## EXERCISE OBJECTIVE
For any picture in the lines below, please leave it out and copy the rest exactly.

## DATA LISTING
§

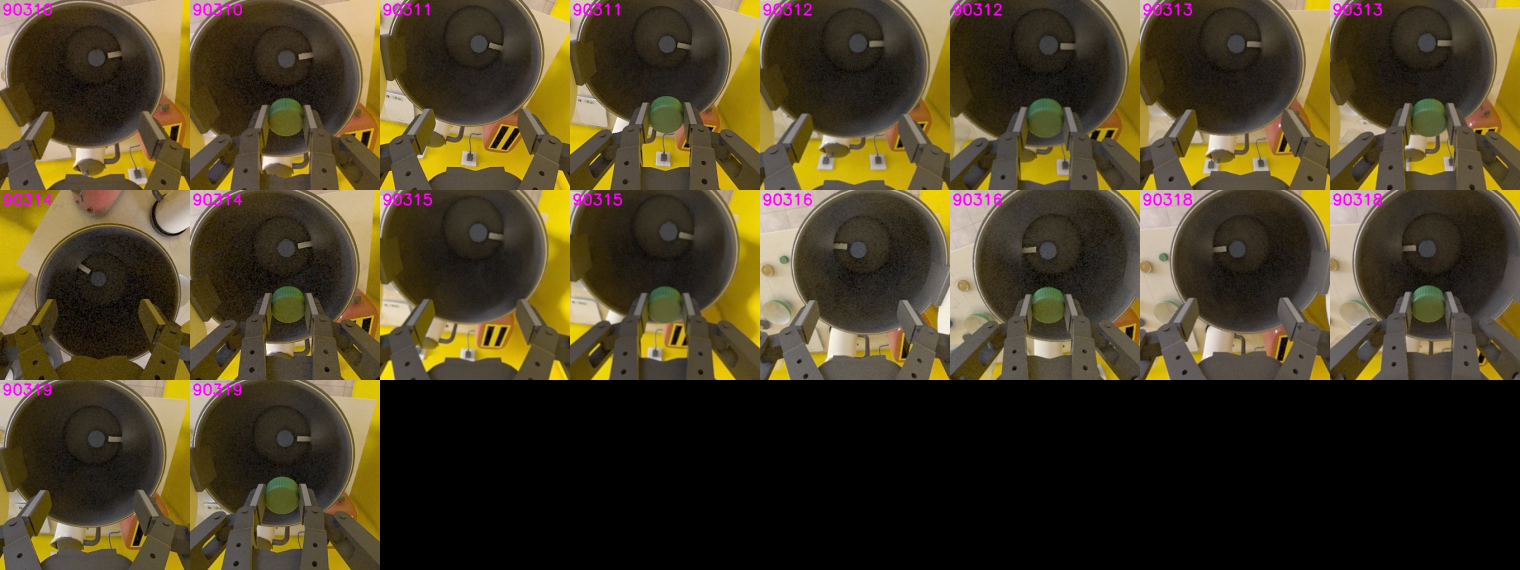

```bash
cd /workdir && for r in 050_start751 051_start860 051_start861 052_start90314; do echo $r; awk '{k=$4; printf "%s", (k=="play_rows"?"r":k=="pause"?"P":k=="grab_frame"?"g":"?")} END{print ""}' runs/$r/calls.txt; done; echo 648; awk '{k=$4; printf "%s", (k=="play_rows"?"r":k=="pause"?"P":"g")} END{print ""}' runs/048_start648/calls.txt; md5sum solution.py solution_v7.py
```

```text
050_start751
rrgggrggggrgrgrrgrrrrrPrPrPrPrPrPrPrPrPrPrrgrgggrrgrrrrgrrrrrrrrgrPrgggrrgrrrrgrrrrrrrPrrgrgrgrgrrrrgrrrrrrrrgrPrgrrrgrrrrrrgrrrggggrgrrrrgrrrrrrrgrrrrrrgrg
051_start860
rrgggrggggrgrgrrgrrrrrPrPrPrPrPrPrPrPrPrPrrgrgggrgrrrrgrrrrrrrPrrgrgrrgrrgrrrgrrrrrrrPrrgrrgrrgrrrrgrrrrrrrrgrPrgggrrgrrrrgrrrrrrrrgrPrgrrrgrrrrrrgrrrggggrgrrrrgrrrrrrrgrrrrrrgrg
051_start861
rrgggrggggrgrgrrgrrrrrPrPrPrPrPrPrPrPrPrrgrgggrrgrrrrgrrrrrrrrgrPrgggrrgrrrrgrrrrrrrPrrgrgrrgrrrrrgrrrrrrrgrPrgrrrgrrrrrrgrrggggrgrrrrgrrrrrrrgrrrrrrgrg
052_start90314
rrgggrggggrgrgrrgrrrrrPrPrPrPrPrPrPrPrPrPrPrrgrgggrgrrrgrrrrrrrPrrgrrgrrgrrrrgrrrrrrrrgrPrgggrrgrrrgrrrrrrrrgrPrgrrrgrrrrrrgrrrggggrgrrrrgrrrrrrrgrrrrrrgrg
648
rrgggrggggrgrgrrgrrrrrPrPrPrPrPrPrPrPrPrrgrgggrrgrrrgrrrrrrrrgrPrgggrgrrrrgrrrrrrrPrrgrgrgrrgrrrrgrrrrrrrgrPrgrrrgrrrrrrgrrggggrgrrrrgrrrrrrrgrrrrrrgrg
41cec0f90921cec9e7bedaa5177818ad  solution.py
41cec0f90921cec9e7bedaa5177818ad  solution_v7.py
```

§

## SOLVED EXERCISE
```bash
cd /workdir && for r in 050_start751 051_start860 051_start861 052_start90314; do echo $r; awk '{k=$4; printf "%s", (k=="play_rows"?"r":k=="pause"?"P":k=="grab_frame"?"g":"?")} END{print ""}' runs/$r/calls.txt; done; echo 648; awk '{k=$4; printf "%s", (k=="play_rows"?"r":k=="pause"?"P":"g")} END{print ""}' runs/048_start648/calls.txt; md5sum solution.py solution_v7.py
```

```text
050_start751
rrgggrggggrgrgrrgrrrrrPrPrPrPrPrPrPrPrPrPrrgrgggrrgrrrrgrrrrrrrrgrPrgggrrgrrrrgrrrrrrrPrrgrgrgrgrrrrgrrrrrrrrgrPrgrrrgrrrrrrgrrrggggrgrrrrgrrrrrrrgrrrrrrgrg
051_start860
rrgggrggggrgrgrrgrrrrrPrPrPrPrPrPrPrPrPrPrrgrgggrgrrrrgrrrrrrrPrrgrgrrgrrgrrrgrrrrrrrPrrgrrgrrgrrrrgrrrrrrrrgrPrgggrrgrrrrgrrrrrrrrgrPrgrrrgrrrrrrgrrrggggrgrrrrgrrrrrrrgrrrrrrgrg
051_start861
rrgggrggggrgrgrrgrrrrrPrPrPrPrPrPrPrPrPrrgrgggrrgrrrrgrrrrrrrrgrPrgggrrgrrrrgrrrrrrrPrrgrgrrgrrrrrgrrrrrrrgrPrgrrrgrrrrrrgrrggggrgrrrrgrrrrrrrgrrrrrrgrg
052_start90314
rrgggrggggrgrgrrgrrrrrPrPrPrPrPrPrPrPrPrPrPrrgrgggrgrrrgrrrrrrrPrrgrrgrrgrrrrgrrrrrrrrgrPrgggrrgrrrgrrrrrrrrgrPrgrrrgrrrrrrgrrrggggrgrrrrgrrrrrrrgrrrrrrgrg
648
rrgggrggggrgrgrrgrrrrrPrPrPrPrPrPrPrPrPrrgrgggrrgrrrgrrrrrrrrgrPrgggrgrrrrgrrrrrrrPrrgrgrgrrgrrrrgrrrrrrrgrPrgrrrgrrrrrrgrrggggrgrrrrgrrrrrrrgrrrrrrgrg
41cec0f90921cec9e7bedaa5177818ad  solution.py
41cec0f90921cec9e7bedaa5177818ad  solution_v7.py
```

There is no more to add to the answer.